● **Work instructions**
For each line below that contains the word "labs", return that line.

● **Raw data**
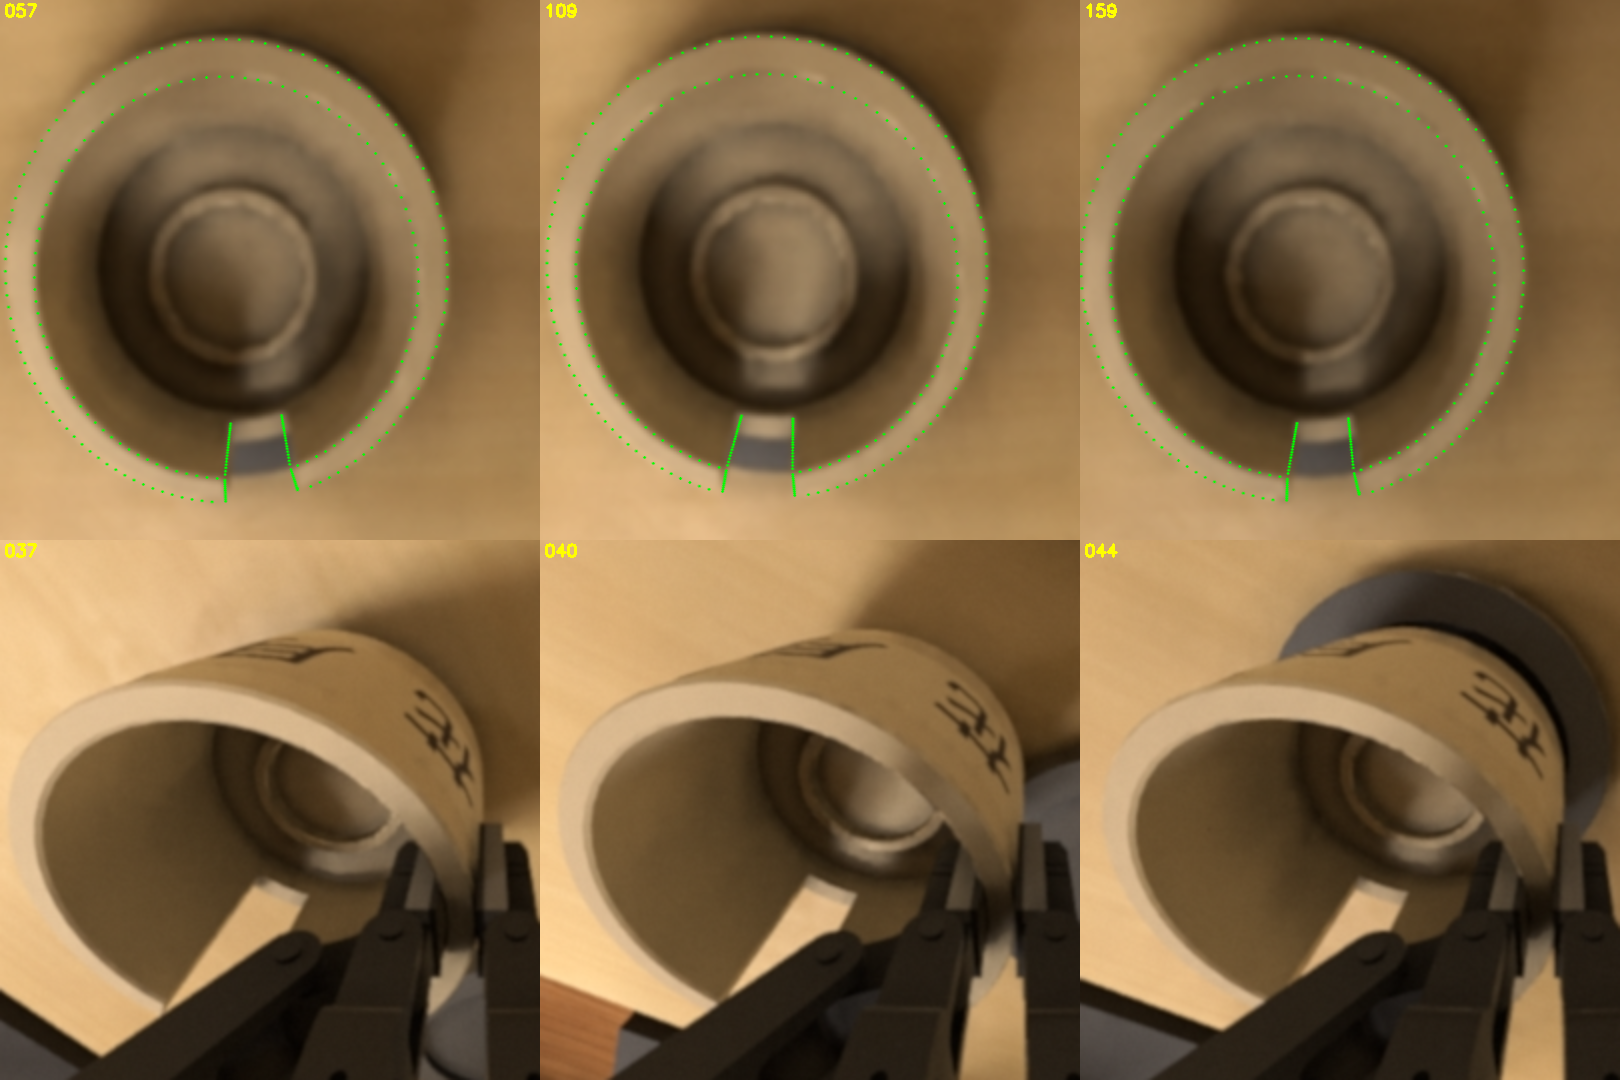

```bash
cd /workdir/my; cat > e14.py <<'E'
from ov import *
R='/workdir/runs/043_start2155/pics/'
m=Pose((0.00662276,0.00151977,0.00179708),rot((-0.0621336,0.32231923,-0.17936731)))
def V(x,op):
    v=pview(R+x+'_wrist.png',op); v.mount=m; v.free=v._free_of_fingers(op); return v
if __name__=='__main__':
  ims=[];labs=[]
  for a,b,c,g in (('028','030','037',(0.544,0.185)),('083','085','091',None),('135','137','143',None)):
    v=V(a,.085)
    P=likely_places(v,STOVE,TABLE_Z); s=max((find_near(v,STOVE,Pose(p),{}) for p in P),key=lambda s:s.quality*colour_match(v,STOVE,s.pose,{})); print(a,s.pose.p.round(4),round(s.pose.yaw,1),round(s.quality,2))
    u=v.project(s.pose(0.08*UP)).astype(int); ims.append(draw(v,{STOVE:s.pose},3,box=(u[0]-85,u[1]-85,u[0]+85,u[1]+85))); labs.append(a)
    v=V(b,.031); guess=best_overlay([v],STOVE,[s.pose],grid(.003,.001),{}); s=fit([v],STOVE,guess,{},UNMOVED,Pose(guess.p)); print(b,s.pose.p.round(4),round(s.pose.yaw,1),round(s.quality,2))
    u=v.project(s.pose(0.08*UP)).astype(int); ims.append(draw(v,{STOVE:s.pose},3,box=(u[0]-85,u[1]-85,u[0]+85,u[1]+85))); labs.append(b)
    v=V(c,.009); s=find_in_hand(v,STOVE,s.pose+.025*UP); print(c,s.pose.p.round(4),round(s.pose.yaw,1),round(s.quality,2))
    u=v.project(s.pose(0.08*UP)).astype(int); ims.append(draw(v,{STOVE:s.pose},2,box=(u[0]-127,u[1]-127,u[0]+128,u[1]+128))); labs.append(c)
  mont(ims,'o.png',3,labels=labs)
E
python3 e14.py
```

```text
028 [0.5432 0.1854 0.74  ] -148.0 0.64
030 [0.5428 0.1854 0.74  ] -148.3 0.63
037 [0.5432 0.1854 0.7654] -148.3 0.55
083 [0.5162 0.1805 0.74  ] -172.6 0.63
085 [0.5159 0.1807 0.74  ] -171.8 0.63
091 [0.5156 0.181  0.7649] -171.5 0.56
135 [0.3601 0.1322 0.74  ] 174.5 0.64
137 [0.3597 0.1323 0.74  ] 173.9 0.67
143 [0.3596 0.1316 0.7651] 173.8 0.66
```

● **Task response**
  ims=[];labs=[]
    u=v.project(s.pose(0.08*UP)).astype(int); ims.append(draw(v,{STOVE:s.pose},3,box=(u[0]-85,u[1]-85,u[0]+85,u[1]+85))); labs.append(a)
    u=v.project(s.pose(0.08*UP)).astype(int); ims.append(draw(v,{STOVE:s.pose},3,box=(u[0]-85,u[1]-85,u[0]+85,u[1]+85))); labs.append(b)
    u=v.project(s.pose(0.08*UP)).astype(int); ims.append(draw(v,{STOVE:s.pose},2,box=(u[0]-127,u[1]-127,u[0]+128,u[1]+128))); labs.append(c)
  mont(ims,'o.png',3,labels=labs)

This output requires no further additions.